GB/T 6188-2017 Azionamento interno esalobato per bulloni
Introduzione
La caratteristica di azionamento interno esalobata, comunemente nota come Torx o esalobata, migliora la trasmissione della coppia e riduce lo slittamento nei dispositivi di fissaggio. Questo design è fondamentale nelle applicazioni ad alte prestazioni nei settori automobilistico, aerospaziale ed elettronico.
La norma GB/T 6188-2017 specifica le dimensioni e i requisiti per le sedi esalobulari utilizzate in bulloni e viti, in conformità con gli standard internazionali come ISO 10664. Garantisce la compatibilità, l'affidabilità e l'intercambiabilità degli elementi di fissaggio.
Questa norma si applica agli elementi di fissaggio metallici con azionamento esalobato interno, garantendo un montaggio e uno smontaggio sicuri. Definisce le dimensioni delle bussole da T1 a T100, coprendo un'ampia gamma di diametri nominali della filettatura.
Lo standard classifica le dimensioni in parametri chiave: larghezza tra le superfici piane (A), larghezza tra gli angoli (B), smusso (c max) e profondità di penetrazione del calibro (f). Questi parametri garantiscono un accoppiamento preciso con gli utensili di azionamento. Consultare la Tabella 1 per gli intervalli di numerazione delle bussole e le relative applicazioni.

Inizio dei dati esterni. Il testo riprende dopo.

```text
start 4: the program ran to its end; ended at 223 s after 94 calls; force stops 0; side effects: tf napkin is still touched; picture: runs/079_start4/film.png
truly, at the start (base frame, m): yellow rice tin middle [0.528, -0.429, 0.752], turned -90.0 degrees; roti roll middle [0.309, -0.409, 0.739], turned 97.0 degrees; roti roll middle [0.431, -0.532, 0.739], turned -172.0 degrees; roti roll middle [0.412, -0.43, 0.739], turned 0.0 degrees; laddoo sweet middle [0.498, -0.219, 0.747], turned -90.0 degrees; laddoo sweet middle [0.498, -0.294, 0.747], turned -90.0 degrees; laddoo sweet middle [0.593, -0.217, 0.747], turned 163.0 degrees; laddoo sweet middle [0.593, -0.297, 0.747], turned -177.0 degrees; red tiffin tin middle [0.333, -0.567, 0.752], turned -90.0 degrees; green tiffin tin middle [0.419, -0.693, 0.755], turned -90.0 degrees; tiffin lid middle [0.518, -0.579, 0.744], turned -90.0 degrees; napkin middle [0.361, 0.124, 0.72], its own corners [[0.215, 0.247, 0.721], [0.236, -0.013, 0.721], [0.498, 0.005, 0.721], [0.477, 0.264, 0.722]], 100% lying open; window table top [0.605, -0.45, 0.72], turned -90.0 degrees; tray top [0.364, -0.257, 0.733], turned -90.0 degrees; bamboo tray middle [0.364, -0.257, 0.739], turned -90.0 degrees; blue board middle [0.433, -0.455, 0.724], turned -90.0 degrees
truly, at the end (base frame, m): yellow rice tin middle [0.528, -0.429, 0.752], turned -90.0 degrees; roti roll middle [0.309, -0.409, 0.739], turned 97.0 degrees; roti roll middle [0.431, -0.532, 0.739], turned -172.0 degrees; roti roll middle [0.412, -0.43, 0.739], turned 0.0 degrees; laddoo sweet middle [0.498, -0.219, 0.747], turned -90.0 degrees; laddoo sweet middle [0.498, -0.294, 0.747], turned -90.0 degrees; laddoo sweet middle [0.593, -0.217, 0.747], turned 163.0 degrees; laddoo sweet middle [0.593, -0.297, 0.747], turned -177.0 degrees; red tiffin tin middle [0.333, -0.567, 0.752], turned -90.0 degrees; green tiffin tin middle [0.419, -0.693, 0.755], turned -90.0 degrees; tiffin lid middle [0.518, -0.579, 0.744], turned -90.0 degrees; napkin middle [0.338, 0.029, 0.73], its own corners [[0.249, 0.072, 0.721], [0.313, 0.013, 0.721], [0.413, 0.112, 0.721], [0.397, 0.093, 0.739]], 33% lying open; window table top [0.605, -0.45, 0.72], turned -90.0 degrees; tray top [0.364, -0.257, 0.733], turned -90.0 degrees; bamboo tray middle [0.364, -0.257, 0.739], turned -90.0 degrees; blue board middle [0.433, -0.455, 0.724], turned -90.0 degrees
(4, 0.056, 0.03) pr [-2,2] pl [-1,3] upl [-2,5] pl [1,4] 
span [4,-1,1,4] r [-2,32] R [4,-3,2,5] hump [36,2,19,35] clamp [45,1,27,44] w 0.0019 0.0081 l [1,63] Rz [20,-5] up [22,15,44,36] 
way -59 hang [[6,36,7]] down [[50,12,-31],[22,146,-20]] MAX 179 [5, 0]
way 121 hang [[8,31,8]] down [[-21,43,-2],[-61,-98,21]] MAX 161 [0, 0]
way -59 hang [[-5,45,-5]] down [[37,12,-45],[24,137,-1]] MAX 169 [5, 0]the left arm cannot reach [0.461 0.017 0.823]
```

| Numero di presa Intervallo | Diametro nominale tipico della filettatura (mm) | Applicazioni comuni |
|---|---|---|
| Da T1 a T10 | Da 0,6 a 3 | Elettronica, strumenti di precisione |
| Da T15 a T30 | da 3 a 8 | settore automobilistico e beni di consumo |
| Da T40 a T60 | dagli 8 ai 16 anni | Macchinari, assemblaggi strutturali |
| Da T70 a T100 | Dai 16 ai 30 anni e oltre | Macchinari pesanti, settore aerospaziale |
Questa norma specifica le dimensioni delle bussole esalobate per le lunghezze diagonali di indentazione, garantendo uno slittamento minimo dell'utensile. Per le bussole al di fuori degli intervalli standard, possono essere applicate tolleranze personalizzate, aumentando l'incertezza di accoppiamento.
Comprende inoltre metodi per l'ispezione periodica di calibri e strumenti al fine di mantenerne la precisione.
La norma GB/T 6188-2017 è applicabile a elementi di fissaggio in acciaio al carbonio, acciaio inossidabile e leghe, compresi quelli con rivestimenti come zincatura o passivazione. Copre sia le caratteristiche di azionamento esterne che interne, ma si concentra in particolare sulle sedi interne.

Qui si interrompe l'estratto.